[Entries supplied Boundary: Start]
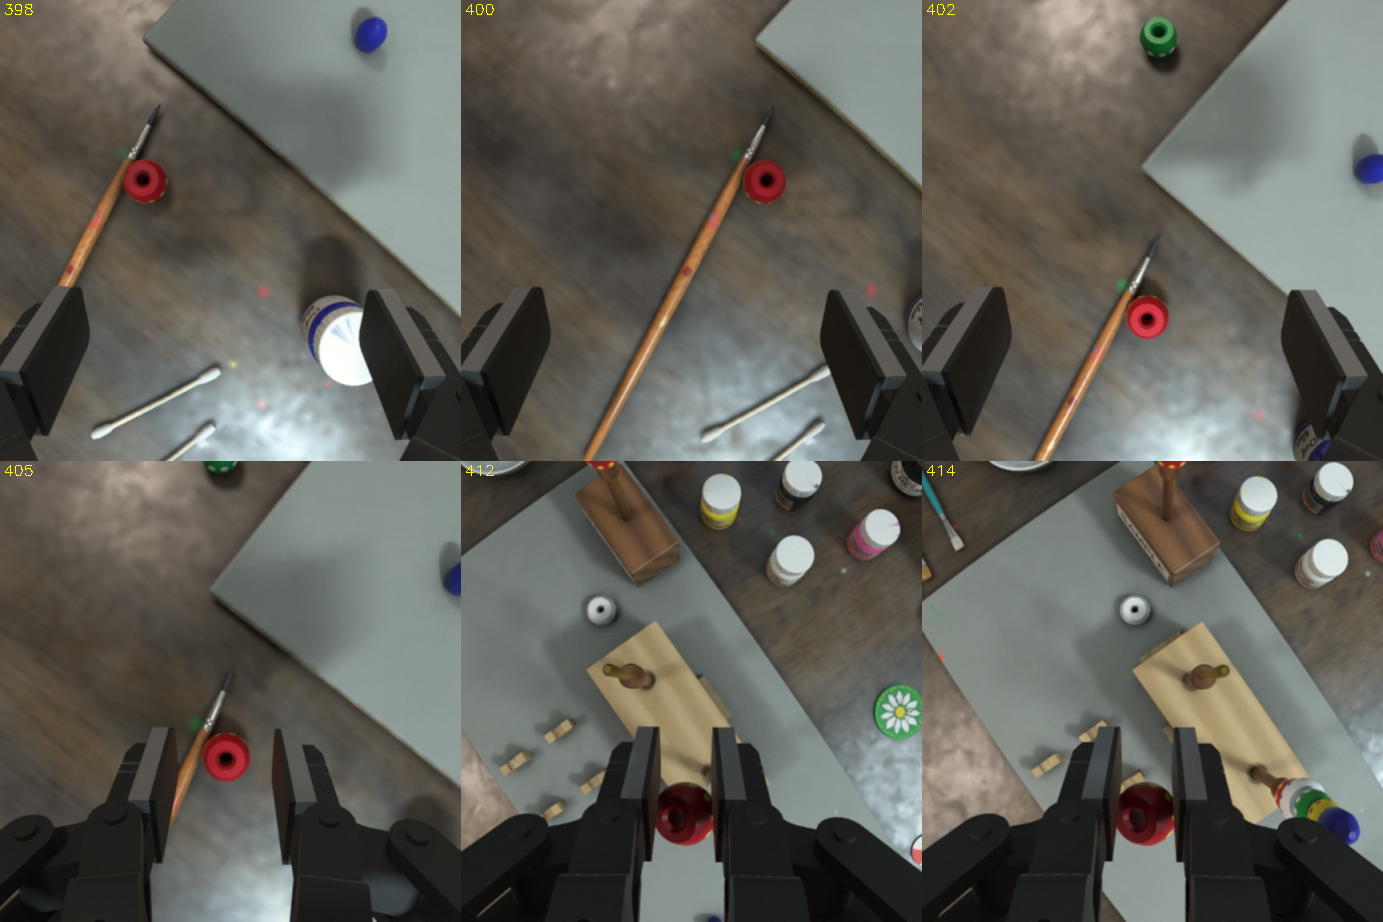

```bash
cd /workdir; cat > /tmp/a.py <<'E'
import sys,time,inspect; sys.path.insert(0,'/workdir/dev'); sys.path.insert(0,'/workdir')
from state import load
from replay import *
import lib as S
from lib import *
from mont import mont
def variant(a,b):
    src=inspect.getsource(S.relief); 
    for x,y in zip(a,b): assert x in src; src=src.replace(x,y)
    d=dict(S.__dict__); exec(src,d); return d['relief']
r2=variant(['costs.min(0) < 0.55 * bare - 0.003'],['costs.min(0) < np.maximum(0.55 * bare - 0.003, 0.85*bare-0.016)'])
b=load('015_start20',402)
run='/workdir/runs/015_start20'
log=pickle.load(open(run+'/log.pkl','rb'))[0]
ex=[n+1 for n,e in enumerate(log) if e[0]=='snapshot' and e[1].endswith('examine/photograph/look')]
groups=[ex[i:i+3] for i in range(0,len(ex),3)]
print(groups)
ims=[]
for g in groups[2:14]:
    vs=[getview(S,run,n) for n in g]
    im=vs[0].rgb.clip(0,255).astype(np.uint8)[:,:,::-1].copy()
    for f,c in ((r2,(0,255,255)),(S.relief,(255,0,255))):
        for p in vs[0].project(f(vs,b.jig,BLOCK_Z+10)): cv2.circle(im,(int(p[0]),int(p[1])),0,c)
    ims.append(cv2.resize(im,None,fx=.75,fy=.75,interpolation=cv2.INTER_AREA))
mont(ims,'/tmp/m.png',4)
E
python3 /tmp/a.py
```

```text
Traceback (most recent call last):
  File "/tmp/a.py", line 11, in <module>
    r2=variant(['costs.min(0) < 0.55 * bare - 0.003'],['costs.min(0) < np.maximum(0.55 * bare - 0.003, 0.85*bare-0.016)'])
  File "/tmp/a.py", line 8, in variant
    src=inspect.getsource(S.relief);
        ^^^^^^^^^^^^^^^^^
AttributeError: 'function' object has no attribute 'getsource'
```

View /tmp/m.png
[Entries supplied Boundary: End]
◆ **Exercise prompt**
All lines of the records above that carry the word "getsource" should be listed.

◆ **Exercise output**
    src=inspect.getsource(S.relief); 
    src=inspect.getsource(S.relief);
AttributeError: 'function' object has no attribute 'getsource'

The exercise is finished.